También están los que de esa cultura oriental han incorporado a sus vidas la afición por el sushi, o el cultivo del bonsái; yo, sin pretender menoscabar en modo alguno tales aficiones, me declaro admirador fervoroso de otros aspectos de aquélla, que procuraré referir aquí junto al fenómeno notable de su vigor y vigencia en nuestra cotidianeidad.
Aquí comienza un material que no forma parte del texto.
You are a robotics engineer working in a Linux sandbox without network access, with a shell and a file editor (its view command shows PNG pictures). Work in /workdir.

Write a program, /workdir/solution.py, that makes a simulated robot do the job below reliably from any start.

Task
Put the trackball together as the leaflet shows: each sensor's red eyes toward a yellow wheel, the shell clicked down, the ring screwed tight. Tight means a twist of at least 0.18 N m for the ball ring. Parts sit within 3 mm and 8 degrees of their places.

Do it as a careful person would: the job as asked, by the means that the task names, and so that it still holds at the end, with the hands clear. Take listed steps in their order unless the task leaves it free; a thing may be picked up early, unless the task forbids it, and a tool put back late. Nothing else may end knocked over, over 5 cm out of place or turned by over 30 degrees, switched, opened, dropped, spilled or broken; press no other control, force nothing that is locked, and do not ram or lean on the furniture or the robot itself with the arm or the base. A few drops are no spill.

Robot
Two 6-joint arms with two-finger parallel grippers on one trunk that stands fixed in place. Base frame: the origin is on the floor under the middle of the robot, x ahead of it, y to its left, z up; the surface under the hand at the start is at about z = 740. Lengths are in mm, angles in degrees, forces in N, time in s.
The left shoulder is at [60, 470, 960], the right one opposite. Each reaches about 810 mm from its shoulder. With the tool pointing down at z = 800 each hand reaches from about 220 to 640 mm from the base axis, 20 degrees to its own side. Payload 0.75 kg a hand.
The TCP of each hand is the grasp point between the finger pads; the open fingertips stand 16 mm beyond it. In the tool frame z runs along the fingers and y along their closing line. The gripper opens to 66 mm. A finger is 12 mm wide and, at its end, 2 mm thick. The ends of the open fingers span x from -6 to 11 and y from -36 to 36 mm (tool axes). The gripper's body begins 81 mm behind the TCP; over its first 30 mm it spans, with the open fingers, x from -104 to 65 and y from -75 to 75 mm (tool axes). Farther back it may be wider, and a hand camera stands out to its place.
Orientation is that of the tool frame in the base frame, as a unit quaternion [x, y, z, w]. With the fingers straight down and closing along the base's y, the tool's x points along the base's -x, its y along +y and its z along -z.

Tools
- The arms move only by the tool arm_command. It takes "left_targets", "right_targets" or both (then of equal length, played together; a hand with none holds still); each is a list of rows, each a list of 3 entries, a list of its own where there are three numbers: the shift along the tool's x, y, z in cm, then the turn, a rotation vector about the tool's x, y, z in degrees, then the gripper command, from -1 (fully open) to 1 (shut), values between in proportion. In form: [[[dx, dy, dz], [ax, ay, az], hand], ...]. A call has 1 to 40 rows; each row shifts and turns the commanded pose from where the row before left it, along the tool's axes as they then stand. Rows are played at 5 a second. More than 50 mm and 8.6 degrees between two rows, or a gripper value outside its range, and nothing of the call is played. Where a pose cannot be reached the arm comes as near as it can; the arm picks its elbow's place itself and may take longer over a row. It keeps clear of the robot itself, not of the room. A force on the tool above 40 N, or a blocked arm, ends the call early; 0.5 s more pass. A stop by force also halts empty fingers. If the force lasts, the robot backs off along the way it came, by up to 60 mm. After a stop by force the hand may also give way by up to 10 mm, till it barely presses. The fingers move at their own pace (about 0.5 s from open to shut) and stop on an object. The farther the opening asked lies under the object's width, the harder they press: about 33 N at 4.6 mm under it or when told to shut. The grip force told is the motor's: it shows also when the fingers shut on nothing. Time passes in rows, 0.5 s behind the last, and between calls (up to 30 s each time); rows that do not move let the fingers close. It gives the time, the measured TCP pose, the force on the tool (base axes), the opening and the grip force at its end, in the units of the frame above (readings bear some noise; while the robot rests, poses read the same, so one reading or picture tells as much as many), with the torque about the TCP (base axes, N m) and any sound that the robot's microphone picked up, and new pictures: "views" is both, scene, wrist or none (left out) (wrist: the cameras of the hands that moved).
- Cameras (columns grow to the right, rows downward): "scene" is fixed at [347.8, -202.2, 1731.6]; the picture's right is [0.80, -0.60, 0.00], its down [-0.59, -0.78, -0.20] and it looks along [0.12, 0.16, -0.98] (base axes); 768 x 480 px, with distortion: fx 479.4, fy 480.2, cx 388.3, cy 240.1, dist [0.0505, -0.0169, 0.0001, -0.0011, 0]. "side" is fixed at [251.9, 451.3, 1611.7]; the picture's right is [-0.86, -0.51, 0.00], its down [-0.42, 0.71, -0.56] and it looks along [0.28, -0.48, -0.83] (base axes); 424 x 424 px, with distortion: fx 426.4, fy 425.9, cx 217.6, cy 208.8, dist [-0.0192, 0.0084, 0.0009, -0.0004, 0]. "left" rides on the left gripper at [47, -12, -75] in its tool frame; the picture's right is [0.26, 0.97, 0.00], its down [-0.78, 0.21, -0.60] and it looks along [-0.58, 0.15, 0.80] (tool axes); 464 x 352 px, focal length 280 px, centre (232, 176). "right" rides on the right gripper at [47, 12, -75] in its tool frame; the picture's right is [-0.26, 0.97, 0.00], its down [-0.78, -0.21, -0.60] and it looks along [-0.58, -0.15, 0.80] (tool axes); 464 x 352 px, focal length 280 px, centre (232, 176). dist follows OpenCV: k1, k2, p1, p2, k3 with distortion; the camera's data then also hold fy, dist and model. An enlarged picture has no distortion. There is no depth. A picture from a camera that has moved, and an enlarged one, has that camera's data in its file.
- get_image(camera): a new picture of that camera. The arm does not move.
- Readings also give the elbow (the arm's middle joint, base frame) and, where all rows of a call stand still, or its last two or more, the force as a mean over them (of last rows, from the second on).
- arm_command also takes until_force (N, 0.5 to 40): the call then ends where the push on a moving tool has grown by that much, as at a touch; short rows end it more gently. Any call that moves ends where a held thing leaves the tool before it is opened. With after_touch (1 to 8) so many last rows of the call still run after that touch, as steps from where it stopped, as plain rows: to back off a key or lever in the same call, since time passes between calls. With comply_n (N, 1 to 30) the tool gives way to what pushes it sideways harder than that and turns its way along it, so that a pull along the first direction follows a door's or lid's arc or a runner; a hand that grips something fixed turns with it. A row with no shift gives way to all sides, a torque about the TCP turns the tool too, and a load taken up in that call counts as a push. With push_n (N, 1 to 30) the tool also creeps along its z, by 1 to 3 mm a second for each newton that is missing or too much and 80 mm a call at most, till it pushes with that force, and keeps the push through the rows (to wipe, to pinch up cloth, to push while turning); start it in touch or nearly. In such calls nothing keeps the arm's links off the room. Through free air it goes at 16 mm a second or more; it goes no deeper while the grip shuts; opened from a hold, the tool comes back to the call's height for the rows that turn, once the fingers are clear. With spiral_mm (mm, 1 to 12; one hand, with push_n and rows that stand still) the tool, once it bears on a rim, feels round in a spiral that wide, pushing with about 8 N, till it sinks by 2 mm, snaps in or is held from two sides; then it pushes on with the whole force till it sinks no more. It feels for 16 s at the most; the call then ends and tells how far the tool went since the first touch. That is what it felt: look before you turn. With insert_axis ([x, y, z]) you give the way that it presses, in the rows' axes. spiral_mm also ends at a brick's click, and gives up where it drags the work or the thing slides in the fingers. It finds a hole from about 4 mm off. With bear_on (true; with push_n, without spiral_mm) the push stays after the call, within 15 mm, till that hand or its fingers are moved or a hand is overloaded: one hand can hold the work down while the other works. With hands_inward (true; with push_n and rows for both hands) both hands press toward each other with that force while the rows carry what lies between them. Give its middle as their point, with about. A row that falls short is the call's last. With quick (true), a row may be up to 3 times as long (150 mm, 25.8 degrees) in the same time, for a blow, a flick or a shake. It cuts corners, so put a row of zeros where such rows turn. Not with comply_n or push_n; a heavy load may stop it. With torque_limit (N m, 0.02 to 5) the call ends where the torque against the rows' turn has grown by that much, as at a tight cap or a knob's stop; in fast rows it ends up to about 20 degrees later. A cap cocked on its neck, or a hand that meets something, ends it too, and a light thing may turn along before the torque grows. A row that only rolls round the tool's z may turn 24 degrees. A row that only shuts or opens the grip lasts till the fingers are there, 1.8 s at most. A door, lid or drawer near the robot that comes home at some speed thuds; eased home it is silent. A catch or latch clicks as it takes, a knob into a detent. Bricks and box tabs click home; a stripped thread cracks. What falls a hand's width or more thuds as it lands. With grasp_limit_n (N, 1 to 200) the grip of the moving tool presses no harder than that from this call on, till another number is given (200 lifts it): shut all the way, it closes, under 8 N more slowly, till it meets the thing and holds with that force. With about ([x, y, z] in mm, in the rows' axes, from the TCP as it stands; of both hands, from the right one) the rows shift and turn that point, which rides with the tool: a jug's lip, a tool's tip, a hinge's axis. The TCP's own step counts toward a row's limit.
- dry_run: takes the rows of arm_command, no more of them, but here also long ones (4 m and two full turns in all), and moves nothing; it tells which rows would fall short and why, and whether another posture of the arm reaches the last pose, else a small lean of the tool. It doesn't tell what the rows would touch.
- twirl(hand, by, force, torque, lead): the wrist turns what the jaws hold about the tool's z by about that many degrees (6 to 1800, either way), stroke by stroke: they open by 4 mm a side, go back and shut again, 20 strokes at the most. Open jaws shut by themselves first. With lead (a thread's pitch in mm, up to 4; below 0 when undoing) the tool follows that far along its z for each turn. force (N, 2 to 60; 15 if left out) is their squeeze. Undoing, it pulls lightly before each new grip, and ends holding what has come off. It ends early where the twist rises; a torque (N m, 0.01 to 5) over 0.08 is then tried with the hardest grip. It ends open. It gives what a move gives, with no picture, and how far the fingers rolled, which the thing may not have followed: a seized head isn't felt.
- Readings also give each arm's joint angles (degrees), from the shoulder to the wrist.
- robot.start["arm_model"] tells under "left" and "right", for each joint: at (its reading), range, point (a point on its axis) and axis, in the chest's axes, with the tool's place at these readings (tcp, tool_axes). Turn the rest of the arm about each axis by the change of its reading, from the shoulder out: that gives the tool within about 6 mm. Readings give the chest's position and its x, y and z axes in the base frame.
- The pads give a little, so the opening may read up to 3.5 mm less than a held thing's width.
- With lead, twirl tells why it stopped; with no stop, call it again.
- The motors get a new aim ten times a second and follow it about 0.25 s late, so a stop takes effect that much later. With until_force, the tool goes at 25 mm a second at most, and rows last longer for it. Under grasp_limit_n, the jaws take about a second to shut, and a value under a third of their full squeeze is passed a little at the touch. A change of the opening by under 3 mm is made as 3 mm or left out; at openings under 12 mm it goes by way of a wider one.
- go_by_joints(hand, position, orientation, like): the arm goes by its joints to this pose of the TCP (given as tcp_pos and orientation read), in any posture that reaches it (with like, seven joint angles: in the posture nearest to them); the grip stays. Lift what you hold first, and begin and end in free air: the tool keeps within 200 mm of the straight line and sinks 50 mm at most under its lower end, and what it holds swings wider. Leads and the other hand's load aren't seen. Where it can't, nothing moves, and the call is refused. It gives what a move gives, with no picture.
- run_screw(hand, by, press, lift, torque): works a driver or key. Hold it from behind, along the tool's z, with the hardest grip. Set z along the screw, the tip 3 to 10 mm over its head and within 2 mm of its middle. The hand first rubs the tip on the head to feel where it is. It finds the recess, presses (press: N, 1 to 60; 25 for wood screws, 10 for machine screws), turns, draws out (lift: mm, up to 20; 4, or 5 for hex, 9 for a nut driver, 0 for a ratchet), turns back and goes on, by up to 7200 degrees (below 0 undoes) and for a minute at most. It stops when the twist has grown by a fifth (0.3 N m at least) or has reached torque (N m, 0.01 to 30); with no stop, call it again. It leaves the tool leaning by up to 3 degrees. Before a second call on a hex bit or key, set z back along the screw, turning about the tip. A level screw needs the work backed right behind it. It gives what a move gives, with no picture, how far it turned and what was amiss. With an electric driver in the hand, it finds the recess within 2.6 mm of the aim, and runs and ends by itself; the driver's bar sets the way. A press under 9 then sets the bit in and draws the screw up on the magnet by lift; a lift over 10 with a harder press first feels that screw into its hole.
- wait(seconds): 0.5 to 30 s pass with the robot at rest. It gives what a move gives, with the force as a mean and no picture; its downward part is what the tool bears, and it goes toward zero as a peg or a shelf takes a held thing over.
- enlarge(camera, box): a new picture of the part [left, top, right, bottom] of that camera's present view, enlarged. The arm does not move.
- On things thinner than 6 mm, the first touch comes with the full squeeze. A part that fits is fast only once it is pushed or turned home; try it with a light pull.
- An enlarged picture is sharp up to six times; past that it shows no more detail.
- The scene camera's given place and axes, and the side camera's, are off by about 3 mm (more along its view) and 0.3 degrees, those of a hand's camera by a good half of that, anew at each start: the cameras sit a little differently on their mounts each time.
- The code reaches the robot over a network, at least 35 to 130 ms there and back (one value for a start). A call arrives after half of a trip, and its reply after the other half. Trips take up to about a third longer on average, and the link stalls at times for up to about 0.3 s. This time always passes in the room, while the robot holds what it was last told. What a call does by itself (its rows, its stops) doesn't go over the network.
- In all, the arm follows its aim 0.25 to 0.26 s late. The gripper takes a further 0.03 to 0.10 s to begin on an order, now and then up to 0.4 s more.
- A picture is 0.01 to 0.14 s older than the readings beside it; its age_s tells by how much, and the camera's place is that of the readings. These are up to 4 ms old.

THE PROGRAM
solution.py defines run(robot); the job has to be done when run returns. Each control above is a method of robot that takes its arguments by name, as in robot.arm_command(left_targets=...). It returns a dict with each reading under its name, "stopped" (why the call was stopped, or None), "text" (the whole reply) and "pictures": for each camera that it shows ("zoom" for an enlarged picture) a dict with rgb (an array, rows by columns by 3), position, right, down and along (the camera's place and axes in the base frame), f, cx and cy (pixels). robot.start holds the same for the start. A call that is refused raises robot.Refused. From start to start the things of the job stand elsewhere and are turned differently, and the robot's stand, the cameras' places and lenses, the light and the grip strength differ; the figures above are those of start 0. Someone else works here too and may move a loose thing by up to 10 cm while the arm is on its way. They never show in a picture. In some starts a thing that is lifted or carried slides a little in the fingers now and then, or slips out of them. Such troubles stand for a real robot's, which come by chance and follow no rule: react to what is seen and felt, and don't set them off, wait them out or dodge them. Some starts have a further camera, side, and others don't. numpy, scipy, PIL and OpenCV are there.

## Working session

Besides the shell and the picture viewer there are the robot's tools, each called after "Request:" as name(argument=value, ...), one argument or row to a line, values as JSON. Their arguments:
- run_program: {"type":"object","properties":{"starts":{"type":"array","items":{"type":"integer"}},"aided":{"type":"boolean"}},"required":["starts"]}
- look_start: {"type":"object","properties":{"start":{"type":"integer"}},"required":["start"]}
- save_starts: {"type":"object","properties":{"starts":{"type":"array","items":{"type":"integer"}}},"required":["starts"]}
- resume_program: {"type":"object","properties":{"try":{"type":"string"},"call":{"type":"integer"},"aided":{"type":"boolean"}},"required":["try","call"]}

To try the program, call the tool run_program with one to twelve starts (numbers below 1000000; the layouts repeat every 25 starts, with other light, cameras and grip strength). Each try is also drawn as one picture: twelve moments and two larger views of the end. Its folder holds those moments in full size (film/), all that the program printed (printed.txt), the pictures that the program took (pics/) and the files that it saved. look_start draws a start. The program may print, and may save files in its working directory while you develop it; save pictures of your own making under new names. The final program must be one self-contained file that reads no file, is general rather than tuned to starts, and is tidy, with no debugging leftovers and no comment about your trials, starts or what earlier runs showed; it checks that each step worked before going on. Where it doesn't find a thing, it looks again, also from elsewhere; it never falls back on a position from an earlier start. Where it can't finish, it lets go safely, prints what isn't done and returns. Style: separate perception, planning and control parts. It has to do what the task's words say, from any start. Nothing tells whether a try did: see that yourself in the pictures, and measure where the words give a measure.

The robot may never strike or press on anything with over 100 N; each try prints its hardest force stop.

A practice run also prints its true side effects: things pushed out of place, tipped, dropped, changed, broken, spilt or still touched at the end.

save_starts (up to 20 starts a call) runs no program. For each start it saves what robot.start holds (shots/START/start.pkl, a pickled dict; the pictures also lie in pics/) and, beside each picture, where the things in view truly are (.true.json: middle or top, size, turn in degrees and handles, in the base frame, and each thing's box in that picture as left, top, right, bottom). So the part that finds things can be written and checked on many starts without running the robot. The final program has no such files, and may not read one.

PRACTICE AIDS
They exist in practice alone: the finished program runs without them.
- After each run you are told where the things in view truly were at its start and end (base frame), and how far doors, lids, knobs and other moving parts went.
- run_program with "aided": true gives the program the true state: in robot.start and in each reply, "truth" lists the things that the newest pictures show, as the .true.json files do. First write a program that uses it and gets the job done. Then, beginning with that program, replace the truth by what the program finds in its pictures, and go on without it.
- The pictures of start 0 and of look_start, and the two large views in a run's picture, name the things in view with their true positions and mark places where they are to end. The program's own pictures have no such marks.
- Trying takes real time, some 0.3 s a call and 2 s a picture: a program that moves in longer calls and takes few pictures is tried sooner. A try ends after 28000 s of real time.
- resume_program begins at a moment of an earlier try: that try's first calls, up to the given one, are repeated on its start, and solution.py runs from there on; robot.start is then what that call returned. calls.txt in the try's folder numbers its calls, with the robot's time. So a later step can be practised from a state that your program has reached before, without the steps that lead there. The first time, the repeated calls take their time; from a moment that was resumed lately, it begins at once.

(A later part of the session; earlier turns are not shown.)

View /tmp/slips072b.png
Suele afirmarse que donde va el imperio, va la lengua, y el aserto es ostensiblemente válido si pensamos en Grecia y en Roma, en España y en Portugal, en Francia, en Inglaterra, en los Estados Unidos, y si consideramos al término lengua como suma expresión de identidad cultural. Pero esta condición no se verifica en el caso del Japón, cuya expansión territorial fue efímera, y que, paradójicamente, gozó de la aceptación de los pueblos con los que había combatido sólo a partir de su descalabro político y militar. Y, aunque resulta evidente que la adscripción forzosa del país al modelo económico y político del denominado “Occidente” desde 1945, le dio una comunicación sin precedentes con las potencias vencedoras, esa circunstancia es insuficiente para explicar el éxito perdurable de la cultura japonesa en nuestros días. Éxito que no comparten —por ejemplo— otras culturas orientales de las que la japonesa es tributaria como la china y la coreana. Se puede afirmar que 1868 determina el ingreso del Japón en la modernidad, cuando el partido del emperador (Mikado) se impuso al partido feudal (Shogún): apoyado por los nobles, el nuevo emperador Mutsu-Hito se hizo dueño absoluto del poder y abrió el camino a una de las transformaciones más impresionantes y dramáticas que la historia recuerde. En 1889, el país ya se había dado una constitución y sesionaban sendas cámaras de pares y representantes, siguiendo el modelo de las naciones coloniales de la época. En 1894 batió a China y le arrebató la Isla de Formosa. En 1905 los derrotados fueron los rusos, y el Japón estableció su protectorado en Corea. En vísperas de la Primera Guerra Mundial, a menos de medio siglo de su salida del feudalismo, el Imperio del Sol Naciente era contado entre las grandes potencias (conf. A. Malet y J. Isaac, La época contemporánea, Lib. Hachette, París, 1913, págs. 118 y ss. ).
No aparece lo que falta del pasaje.